What if your son grows up to be a nurse or daycare teacher? What if your daughter decides not to have children at all?
Will you shame your children into following
gender roles that society has assigned to them?
One of my step-dads best friends (a guy) was taught to knit, sew, crochet and cook from his mom (along with his siblings) and he also learned all that man-car stuff from his dad (stuff my dad, who was a car guy, never taught me, just expected that i’d know these things).
Like Amanda said: we’re all for women becoming more “man like”, but men are discourged from exploring their “feminine side”.
By asrai on Aug 12, 2008
Now I understand why shows like High School Musical have very feminine actors in them. Their parents probably bought them knitting kits when they were younger. I can’t believe you lost this one Donkey. I guess you’ll have to look at the good news, he might grow up and make lots of money frolicking around and sinigng.
By Ryan on Aug 19, 2008
I realize this post is over a year old but I just found it. Knitting, weaving, embroidery…all that use to be a MAN’S job. A MAN’S profession. Only in the last 100 years has it really become more “fashionable”, more “acceptable” for it to be a woman’s job. Growing up, my mother taught my two brothers and I how to work cross stitch, plastic canvas, and basic sewing. She was and is of the mind that boys/men need to know how to care for themselves, clothe themselves when they are on their own. If they have little money but can afford to buy fabric, yarn, etc., then they can make clothes, something to keep warm.

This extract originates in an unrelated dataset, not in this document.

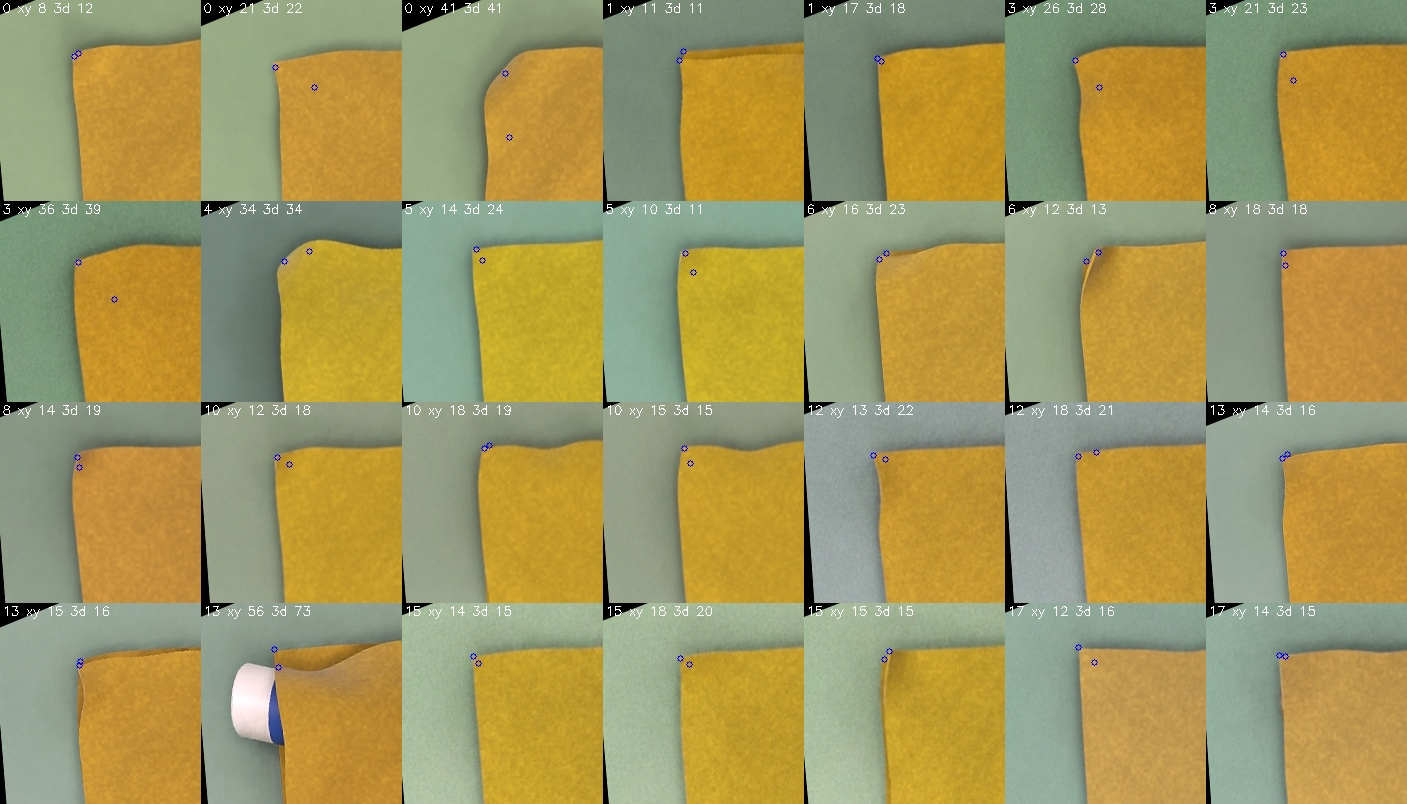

I live in a home of 6 people. Of the six, I am the ONLY WOMAN! My second oldest bonus son taught ME how to do basic crocheting. He is now in culinary school. The oldest, who is one of the most masculine men I know, has his degree in massage therapy. Both of them are self-taught computer geeks, thanks to their dad. The two younger boys are both interested in the fact that I knit and want to learn. They are both adept at photography and have won awards for their photographs. The 10 year old plans to be a paleontologist (God, save me from the parent plus loans!) and has more paleo/dino books than our local and school libraries. The youngest wants to study rocks, so I have a budding geologist on my hands. And if they want me to teach them how to knit, I will. Just because they are male doesn’t mean they shouldn’t learn how to create things that will better their lives. Heck, even if it’s a dishcloth! A scarf to keep them warm, a winter hat! My boys, all four, are tough. They are boys. At the same time, they will be taught how to survive. Sometimes that involves knitting needles and a sewing machine. (which, by the way, I am terrified of mine and DH has used it more than I have…just so you know, DH spent 8 years in the Marine Corps.)
A few great projects that are perfect for boys: camouflage yarn and a blanket pattern; cotton yarn and small needles to make a DS holder/MP3 holder; find a pattern for a market bag/eco grocery bag. Heck, cut up plastic grocery bags and tie them together to make yarn then use it for knitting!
This isn’t something that your son has to advertise. Besides, he is young, so the interest may pass quickly. Who knows, being as this post is a year old, he may have already lost interest by now.